The cornerstones of Cityvarasto’s operations are a proven business model, accessibility of service locations, strong growth potential, and a change and development model focused on sustainable development.
Cityvarasto is the largest self-storage platform in Finland in terms of number of facilities. As at 30 June 2025, Cityvarasto had 72 self-storage facilities with more than 13,000 self-storage units available for rent. 61,000 square metres was rentable as self-storage space (including approximately 4,000 square metres of rentable storage containers).
According to the Company's management, Cityvarasto has a leading property portfolio and geographic presence in its field as it is also the only player in Finland with nationwide network. Most competitors operate only through one or two self-storage facilities, and the second largest player in Finland operates through 16 facilities (Source: Member information of the Finnish Self Storage Association).
Cityvarasto's customer reach is evidenced by its total facility reach of approximately 3.2 million people, corresponding to around 60 per cent of the population of Finland living within 15 minutes of Cityvarasto's self-storage facilities, including practically all residents of Helsinki metropolitan area, Tampere and Turku (Source: Statistics Finland and ESRI).
In addition to self-storage units, the Company leases various mixed-use facilities, which as at 30 June 2025 amounted to approximately 56,000 square metres. The Company aims to convert the mixed-use spaces into self-storage facilities to the extent possible over time.
According to the Company's management smaller housing and storage spaces, and the abundance of goods, ageing population, urbanisation and increased immigration create growing demand for self-storage, van rental and moving services. Remote work, which became more common during the coronavirus pandemic, has also increased the need for more space in homes, which has increased the demand for self-storage.
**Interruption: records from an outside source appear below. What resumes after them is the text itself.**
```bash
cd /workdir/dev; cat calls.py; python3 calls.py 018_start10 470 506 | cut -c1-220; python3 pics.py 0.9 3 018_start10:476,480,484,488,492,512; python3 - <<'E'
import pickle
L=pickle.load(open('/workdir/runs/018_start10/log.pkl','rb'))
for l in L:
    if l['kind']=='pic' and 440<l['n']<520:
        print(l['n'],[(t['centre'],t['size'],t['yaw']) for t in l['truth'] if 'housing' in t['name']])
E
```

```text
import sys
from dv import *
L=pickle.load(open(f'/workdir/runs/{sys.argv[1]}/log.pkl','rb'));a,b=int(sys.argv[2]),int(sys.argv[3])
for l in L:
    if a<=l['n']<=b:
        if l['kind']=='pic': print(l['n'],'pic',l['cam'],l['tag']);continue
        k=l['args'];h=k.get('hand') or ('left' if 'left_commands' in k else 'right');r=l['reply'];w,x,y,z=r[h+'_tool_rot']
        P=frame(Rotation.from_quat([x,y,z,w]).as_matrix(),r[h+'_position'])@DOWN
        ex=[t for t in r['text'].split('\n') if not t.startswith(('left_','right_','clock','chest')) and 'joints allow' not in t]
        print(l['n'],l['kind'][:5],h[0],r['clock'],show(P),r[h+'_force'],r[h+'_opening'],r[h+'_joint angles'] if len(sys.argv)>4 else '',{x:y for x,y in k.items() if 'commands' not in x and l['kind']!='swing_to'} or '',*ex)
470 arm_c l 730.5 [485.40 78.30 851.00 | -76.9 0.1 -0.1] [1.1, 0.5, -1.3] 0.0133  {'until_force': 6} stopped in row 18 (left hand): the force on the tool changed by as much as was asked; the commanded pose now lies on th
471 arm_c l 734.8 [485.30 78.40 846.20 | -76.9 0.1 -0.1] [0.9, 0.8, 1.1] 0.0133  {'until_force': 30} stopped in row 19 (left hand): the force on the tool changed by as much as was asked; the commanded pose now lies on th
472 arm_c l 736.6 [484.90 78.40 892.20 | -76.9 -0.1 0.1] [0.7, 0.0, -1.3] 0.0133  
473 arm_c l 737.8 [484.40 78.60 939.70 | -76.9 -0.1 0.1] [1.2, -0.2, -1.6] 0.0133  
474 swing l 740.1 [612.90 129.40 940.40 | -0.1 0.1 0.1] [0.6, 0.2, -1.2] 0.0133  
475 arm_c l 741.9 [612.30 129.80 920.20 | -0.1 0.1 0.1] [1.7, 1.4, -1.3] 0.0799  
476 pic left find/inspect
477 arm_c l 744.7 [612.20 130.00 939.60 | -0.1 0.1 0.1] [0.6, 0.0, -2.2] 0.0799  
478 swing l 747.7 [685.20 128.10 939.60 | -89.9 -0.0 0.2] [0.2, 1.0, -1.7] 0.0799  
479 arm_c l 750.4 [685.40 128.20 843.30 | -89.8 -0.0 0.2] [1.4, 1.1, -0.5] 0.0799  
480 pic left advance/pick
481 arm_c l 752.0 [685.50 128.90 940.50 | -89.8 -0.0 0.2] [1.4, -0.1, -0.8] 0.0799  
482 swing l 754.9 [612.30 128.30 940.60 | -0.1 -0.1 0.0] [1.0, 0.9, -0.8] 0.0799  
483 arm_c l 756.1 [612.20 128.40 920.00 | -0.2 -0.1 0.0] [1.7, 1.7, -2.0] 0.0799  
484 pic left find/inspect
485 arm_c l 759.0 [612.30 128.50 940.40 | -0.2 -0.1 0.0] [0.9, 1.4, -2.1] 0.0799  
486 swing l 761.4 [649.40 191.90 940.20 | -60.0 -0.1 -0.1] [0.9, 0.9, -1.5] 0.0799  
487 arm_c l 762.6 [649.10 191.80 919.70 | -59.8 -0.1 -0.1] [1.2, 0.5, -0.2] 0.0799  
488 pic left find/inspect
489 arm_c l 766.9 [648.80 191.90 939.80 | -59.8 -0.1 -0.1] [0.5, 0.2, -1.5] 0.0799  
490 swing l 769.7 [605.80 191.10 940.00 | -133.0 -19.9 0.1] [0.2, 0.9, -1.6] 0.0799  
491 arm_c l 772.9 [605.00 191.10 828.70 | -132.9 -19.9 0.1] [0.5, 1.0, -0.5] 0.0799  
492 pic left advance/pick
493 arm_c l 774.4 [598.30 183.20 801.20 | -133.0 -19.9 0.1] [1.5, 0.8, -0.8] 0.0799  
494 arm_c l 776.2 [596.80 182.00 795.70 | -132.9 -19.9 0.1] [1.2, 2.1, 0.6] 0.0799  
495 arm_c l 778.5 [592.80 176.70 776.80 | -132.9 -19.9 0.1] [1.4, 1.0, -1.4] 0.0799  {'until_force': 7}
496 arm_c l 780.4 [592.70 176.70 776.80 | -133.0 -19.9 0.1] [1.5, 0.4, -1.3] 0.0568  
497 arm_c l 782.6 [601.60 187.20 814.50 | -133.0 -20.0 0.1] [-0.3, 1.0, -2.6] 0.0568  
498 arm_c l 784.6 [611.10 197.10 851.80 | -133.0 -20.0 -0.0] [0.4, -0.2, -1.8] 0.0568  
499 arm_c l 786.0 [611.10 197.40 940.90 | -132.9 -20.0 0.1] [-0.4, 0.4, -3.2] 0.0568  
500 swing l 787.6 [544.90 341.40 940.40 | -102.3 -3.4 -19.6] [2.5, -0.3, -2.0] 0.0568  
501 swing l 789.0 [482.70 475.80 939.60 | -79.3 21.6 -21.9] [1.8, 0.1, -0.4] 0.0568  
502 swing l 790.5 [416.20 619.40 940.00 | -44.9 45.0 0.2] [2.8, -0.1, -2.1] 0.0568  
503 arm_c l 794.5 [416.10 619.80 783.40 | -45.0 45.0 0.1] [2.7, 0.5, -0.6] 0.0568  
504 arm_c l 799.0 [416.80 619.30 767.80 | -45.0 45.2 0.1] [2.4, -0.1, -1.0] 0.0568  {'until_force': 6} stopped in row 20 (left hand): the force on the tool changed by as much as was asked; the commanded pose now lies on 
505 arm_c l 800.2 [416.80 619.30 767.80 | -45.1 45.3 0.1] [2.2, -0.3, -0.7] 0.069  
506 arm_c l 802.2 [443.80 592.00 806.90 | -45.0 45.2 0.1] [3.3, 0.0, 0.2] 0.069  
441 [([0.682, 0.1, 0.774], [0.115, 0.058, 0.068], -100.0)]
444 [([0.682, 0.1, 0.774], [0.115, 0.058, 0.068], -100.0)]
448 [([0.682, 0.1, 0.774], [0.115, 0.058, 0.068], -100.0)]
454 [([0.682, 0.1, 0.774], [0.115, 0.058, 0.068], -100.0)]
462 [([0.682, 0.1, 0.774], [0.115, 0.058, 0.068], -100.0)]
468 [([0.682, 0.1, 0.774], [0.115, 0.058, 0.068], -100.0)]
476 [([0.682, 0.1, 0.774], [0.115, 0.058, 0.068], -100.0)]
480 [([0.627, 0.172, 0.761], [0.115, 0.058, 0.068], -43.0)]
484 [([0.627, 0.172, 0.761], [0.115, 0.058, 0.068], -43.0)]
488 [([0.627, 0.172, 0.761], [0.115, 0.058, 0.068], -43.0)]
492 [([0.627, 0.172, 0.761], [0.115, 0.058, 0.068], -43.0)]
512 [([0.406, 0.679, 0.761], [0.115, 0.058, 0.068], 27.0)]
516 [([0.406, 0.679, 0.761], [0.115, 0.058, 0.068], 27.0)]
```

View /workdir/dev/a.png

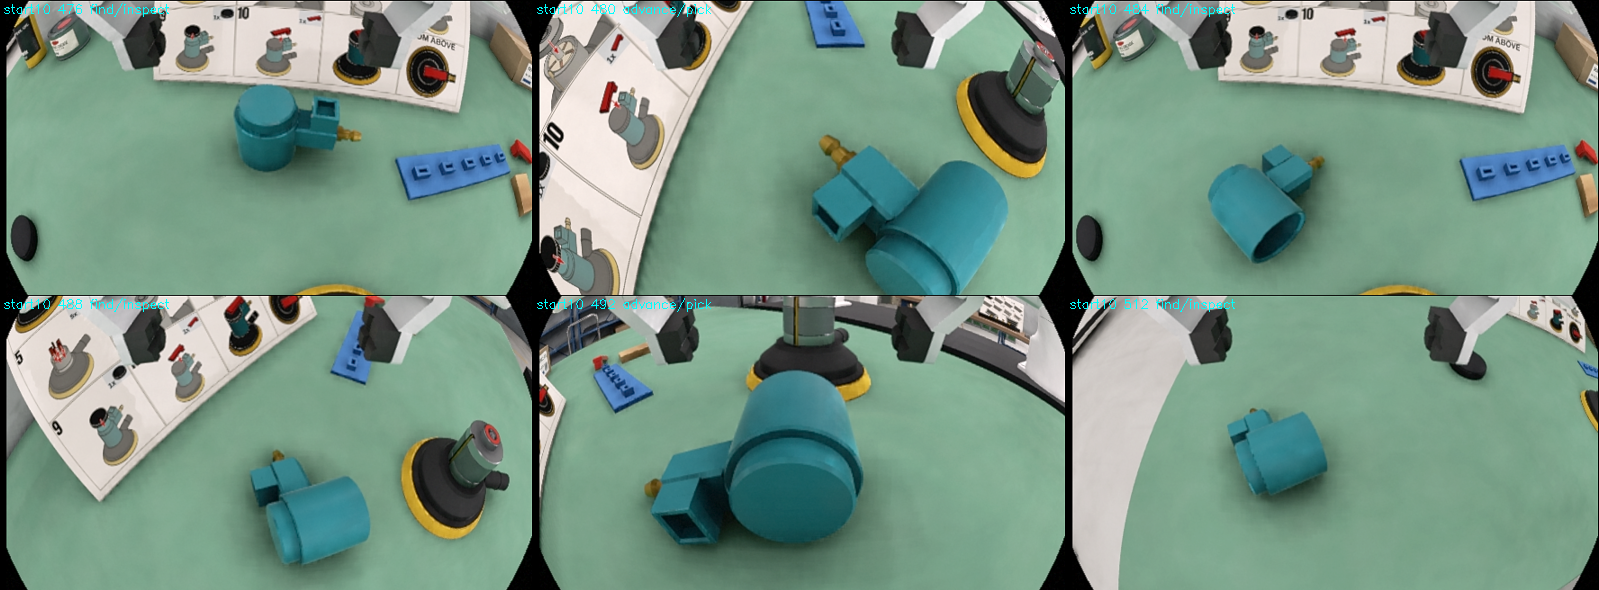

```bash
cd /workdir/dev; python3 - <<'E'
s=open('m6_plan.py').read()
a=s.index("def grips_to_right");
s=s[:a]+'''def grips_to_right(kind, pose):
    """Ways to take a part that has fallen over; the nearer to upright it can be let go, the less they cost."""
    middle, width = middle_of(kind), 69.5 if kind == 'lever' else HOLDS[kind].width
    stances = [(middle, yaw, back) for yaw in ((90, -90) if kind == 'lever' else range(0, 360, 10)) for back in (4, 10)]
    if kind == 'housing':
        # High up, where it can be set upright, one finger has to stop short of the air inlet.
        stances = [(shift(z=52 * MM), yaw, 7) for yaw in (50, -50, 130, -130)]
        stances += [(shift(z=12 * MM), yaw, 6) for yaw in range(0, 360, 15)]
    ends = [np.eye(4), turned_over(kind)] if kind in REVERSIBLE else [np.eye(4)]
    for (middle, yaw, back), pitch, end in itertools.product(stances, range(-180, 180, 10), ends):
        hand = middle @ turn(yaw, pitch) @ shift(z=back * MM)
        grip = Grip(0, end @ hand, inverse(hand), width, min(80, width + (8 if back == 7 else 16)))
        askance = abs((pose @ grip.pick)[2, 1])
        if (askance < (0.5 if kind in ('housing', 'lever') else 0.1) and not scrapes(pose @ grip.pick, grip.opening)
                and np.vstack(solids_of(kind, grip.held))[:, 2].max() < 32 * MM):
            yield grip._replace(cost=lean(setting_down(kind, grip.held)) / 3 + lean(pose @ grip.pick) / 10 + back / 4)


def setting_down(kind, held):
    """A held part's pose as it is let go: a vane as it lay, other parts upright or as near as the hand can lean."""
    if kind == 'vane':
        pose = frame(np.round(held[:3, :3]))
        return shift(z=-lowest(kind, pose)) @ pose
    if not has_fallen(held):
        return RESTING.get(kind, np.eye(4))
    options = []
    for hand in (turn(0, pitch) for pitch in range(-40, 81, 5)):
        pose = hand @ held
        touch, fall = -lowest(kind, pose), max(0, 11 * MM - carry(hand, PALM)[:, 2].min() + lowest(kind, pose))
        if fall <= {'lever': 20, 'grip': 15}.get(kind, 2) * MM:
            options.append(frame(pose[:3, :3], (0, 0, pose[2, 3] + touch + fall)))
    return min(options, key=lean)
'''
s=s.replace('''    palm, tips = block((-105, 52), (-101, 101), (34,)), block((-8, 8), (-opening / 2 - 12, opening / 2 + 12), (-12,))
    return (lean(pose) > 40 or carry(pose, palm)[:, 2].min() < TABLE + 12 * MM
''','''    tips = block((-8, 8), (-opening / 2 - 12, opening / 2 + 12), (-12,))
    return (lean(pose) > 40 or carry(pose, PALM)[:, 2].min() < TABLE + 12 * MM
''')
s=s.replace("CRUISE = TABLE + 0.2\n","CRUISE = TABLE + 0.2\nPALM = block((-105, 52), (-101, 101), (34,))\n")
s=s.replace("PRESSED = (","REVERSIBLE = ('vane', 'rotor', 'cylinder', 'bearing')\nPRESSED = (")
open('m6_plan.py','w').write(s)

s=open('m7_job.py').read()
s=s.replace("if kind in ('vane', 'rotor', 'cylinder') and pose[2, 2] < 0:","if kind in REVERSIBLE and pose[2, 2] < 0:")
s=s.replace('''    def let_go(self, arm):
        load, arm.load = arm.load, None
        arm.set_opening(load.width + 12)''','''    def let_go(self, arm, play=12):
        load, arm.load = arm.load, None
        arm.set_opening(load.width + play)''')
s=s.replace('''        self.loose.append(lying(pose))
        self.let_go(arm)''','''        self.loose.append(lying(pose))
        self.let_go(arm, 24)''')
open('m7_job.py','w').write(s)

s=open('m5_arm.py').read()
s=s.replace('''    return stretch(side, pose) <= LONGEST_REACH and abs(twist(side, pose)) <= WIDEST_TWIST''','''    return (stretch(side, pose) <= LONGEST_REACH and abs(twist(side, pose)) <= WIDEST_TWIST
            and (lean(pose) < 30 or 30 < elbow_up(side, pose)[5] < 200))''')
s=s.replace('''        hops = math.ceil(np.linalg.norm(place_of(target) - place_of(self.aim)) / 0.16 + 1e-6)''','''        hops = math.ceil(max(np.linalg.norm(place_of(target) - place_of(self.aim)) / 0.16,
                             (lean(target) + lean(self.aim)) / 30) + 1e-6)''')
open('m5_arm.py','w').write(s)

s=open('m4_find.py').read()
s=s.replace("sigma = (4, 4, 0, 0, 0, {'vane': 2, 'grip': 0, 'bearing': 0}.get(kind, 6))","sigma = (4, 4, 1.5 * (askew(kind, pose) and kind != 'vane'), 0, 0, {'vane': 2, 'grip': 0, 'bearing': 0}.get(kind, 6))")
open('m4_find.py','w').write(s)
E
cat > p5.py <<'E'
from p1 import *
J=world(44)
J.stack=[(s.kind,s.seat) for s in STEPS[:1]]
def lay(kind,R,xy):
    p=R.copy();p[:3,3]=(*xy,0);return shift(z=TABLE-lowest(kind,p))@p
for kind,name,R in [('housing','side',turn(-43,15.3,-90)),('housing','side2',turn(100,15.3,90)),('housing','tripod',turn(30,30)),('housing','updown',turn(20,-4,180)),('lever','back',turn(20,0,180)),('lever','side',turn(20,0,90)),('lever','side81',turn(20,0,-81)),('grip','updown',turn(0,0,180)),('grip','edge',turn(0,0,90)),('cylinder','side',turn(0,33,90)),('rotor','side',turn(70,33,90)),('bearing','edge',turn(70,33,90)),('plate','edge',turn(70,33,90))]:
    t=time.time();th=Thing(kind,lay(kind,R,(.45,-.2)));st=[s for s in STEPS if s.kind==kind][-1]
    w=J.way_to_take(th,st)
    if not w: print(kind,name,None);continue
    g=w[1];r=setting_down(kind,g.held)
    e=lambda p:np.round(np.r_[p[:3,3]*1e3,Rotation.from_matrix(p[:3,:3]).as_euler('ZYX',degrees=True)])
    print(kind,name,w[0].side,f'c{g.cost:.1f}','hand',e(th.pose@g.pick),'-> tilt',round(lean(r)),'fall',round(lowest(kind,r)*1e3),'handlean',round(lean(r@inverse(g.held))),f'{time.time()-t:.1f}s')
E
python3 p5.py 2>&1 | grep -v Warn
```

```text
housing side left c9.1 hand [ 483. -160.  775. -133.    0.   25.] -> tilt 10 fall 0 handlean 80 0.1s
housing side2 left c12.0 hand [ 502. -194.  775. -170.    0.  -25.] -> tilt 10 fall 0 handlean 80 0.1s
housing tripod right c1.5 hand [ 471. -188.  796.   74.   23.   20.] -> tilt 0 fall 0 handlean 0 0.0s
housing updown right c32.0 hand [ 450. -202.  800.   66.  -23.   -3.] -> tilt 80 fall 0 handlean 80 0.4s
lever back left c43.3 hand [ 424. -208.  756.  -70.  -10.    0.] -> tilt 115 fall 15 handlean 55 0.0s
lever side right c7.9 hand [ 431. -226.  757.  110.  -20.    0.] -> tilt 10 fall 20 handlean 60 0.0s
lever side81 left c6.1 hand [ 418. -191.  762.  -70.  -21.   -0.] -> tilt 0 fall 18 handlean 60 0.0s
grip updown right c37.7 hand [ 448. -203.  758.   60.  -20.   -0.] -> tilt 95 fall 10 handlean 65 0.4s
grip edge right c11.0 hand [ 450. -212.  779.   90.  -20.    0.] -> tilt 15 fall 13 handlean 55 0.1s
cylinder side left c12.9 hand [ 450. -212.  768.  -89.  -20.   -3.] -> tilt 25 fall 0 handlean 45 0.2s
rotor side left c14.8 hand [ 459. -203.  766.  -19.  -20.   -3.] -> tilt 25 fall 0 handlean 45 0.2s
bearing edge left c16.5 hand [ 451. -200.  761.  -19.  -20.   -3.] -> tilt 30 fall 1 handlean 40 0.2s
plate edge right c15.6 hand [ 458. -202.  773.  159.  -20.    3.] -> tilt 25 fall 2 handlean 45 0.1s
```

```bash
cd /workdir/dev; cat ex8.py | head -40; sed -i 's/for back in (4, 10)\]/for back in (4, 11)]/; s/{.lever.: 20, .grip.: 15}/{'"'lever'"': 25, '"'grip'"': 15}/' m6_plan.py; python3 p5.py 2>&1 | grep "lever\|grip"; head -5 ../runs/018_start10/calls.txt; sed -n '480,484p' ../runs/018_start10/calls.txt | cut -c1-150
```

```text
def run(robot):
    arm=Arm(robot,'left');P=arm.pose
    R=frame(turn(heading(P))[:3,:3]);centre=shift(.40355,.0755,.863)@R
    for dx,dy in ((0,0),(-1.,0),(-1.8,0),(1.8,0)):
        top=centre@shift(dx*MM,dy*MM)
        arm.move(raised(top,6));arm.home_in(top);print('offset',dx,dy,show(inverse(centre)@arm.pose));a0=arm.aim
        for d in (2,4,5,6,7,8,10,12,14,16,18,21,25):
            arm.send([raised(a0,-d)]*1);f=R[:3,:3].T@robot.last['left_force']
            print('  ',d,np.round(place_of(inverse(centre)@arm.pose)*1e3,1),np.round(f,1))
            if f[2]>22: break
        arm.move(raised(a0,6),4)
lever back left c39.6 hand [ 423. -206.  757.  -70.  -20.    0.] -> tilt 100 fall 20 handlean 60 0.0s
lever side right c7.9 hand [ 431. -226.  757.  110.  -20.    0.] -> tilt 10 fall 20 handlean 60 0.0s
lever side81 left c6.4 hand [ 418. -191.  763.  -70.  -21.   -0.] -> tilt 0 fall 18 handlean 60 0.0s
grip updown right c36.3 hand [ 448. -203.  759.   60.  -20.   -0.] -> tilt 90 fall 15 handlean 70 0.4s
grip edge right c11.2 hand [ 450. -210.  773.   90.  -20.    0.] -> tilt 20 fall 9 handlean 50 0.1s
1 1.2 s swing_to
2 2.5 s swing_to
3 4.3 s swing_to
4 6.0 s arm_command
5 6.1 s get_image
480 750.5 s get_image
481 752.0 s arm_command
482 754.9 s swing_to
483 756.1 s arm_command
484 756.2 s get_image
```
The abovementioned growth drivers are expected to support the growth of the penetration rate of self-storage in Finland, which in turn, according to the Company's management, would further promote market growth.
According to the Company's management, the self-storage demand is particularly driven by significant, structural and very common life events, which are independent of the economic cycle, and lead individuals to seek additional space. These events include for example moving, home renovations, entering into a relationship or marriage, divorce or separation, hobbies that require large number of pieces of equipment, inheritance, starting a family and changes in business operations.
Cityvarasto is able to leverage its one-stop-shop concept with digital native and technology-driven operations. The self-storage and ancillary services offering is provided to customers by almost fully autonomous facilities and digital customer journey, which enable customers to assess and choose self-storage units and ancillary services, and sign contracts. Cityvarasto also uses dynamic pricing to optimise the rental pricing level and occupancy of its self-storage facilities depending on real-time market conditions. The Company's self-storage units are primarily rented on a month-to-month basis and rentals are renewed automatically unless the agreement is terminated.
With the ancillary services, i.e. van rental and moving services, Cityvarasto is able to offer all services related to moving and storage. One strategic focus area of PakuOvelle.com's business is to bring visibility in traffic with its vans also to Cityvarasto and the group's self-storage services.
In its real estate business, the Company utilises a conversion model, which consists mainly of acquiring properties that are in the final stages of their lifecycle for their previous intended use and converting and developing them to be adapted for the Company's self-storage business. Cityvarasto also aims to acquire smaller self-storage companies. According to the Company's management, the functioning of Cityvarasto's business model is also demonstrated by the fact that Cityvarasto's net sales compound annual growth rate (CAGR) was approximately 20 percent between 2015 and 2024.
Cityvarasto has a large growth potential since it operates in a growing market and, as one of the market leaders, may utilise economies of scale over its competitors. The Company aims to maintain profitable growth by increasing the occupancy rate as well as rental rate of its existing properties, further converting the bulk space in the existing properties into self-storage use, acquiring properties suitable for its business and acquiring other self-storage operators as well as developing its operations comprehensively.
According to the Company's management, Cityvarasto has been able to, and believes to continue, to grow in Finland with its ability to enter new locations with its conversion model focusing on converting properties suitable for self-storage business. In addition to organic growth, the Company aims to grow through business acquisitions.
According to the Company's management, during 2025 the Company has been involved in over 130 preliminary discussions related to the potential M&A transactions or property acquisitions by 30 June 2025.
In accordance with Cityvarasto's strategy, when acquiring and renting new properties, the location with good transport connections near potential customers are considered. In accordance with the conversion model, by acquiring properties that are in the final stages of their lifecycle for their previous intended use and converting them cost-effectively into self-storage use, the Company's management believes that it is possible to re-use properties that are often no longer in active use, and turn them into functional property complexes. According to the Company's management, in transactions involving end-of life properties, there is often limited interest from other parties, which, according to the Company's management, allows for negotiations under the more commercially favorable terms. These properties also may offer the Company long-term potential for higher returns based on the Company's development model, which can enable lower investment costs compared to, for example, models based on new construction.